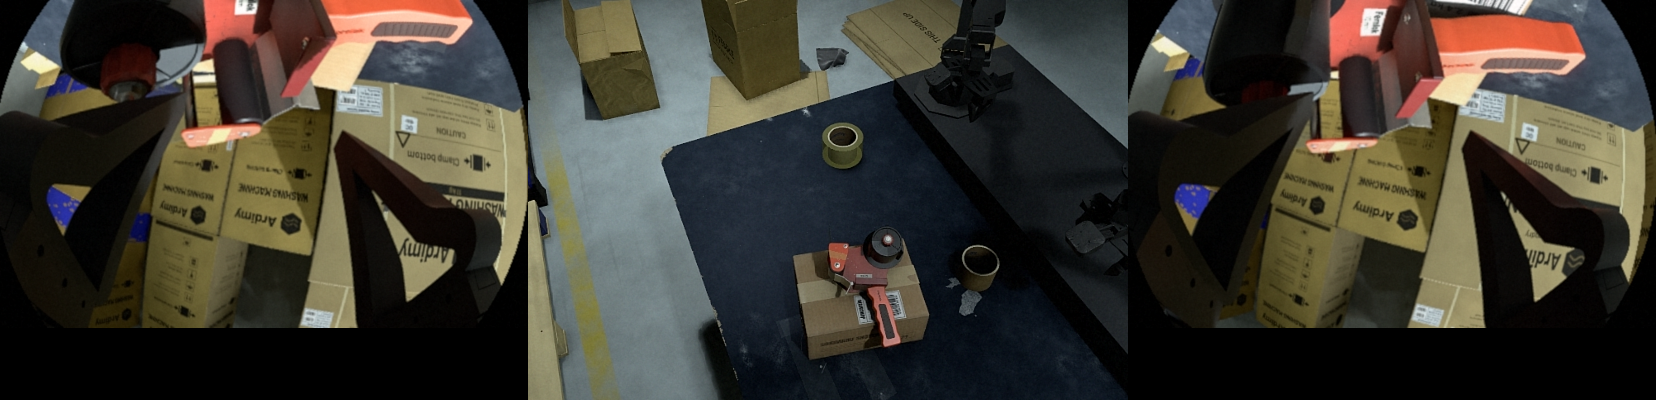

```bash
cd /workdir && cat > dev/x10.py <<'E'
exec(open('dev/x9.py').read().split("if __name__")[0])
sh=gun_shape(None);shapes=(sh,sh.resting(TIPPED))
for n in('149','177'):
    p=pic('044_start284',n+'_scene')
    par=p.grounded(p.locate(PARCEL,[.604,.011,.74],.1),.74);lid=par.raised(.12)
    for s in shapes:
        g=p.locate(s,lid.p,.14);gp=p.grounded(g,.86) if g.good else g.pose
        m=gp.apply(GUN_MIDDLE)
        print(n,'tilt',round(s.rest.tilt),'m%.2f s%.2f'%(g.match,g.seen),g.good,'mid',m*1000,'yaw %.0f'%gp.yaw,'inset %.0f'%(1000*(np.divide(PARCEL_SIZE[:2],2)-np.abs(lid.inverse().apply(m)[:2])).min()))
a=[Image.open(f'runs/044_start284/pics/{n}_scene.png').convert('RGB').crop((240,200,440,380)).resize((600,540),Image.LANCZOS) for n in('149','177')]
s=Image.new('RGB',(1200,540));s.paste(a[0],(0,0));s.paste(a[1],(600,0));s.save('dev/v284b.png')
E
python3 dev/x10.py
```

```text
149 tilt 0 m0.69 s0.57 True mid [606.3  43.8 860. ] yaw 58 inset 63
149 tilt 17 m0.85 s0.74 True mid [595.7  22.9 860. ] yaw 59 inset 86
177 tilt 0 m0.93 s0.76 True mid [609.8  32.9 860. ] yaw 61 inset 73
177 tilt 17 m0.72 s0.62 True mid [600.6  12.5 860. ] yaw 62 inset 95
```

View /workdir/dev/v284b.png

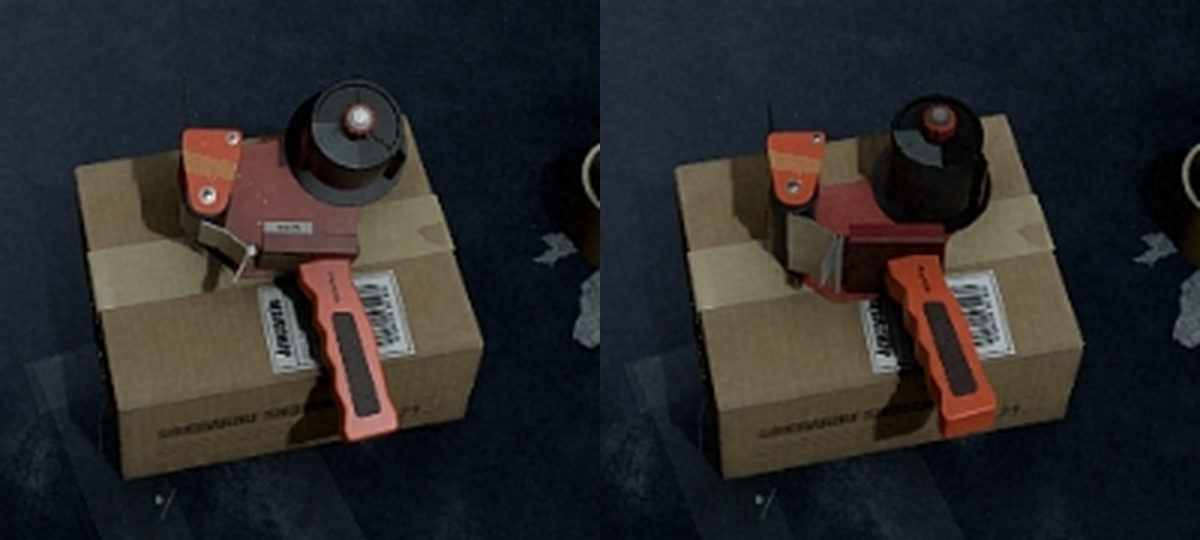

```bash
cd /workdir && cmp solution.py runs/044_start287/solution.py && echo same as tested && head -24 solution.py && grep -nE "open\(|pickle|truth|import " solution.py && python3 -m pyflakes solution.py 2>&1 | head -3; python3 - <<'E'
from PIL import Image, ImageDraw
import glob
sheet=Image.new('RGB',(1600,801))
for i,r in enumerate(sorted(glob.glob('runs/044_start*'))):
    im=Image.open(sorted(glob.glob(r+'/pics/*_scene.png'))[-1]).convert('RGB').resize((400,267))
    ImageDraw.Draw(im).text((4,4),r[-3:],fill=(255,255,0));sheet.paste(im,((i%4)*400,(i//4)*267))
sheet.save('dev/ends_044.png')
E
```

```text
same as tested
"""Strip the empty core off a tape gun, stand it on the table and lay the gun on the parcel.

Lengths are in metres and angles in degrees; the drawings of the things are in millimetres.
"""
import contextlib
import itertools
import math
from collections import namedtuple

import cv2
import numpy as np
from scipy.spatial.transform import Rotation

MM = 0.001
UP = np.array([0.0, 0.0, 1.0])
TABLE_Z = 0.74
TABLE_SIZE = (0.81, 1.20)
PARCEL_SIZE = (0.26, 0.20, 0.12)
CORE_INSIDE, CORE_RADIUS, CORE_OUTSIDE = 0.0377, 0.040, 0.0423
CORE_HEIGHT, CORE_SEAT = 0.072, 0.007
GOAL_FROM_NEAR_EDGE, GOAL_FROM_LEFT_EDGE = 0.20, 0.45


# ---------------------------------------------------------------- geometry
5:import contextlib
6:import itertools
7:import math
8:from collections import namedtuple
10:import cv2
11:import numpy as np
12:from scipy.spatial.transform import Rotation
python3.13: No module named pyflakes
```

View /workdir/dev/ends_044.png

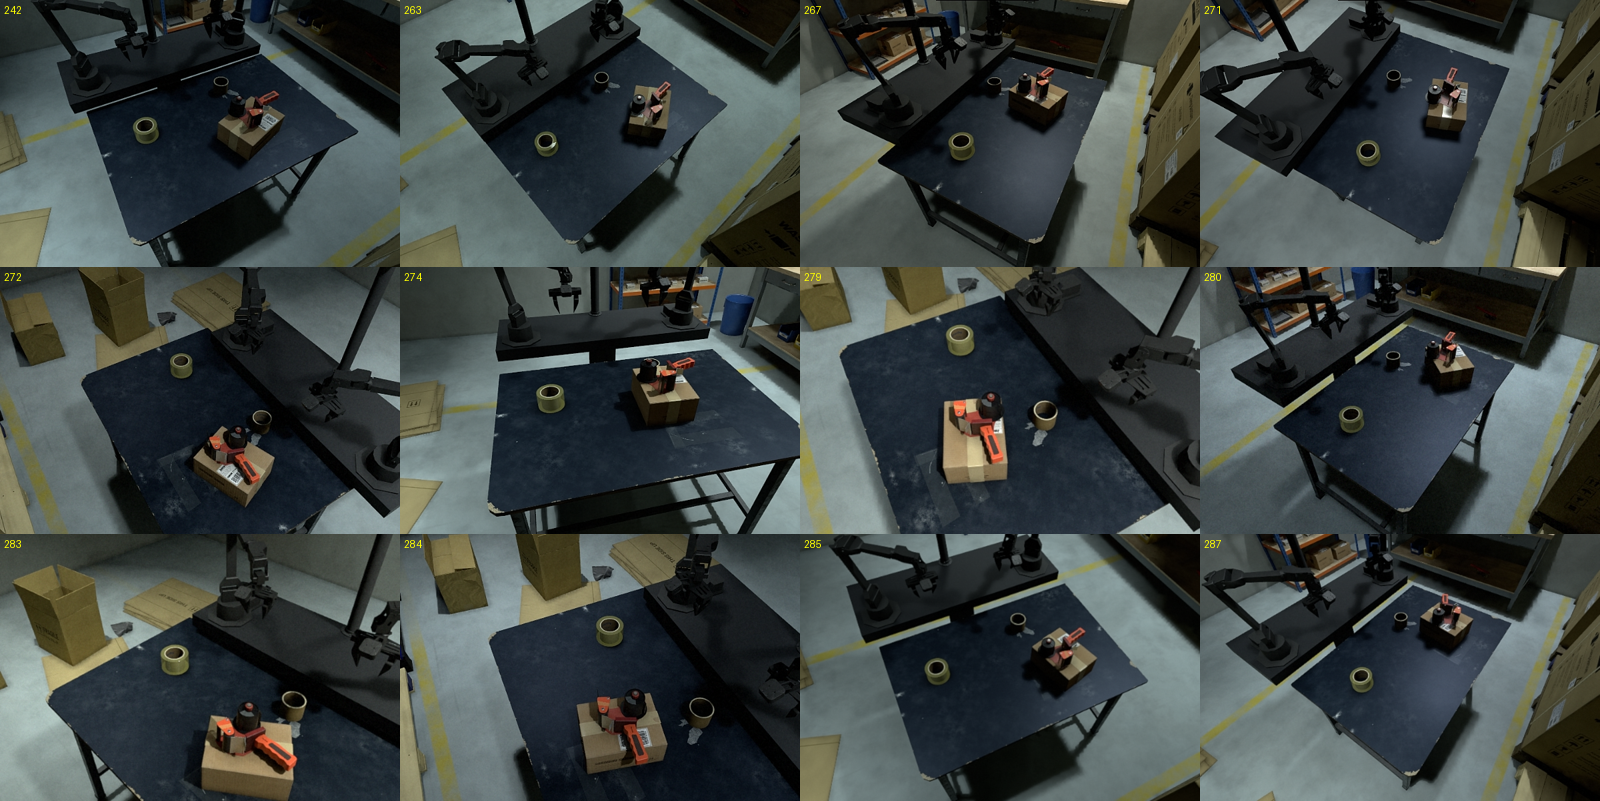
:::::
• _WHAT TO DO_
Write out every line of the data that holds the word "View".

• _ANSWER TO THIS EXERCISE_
View /workdir/dev/v284b.png
View /workdir/dev/ends_044.png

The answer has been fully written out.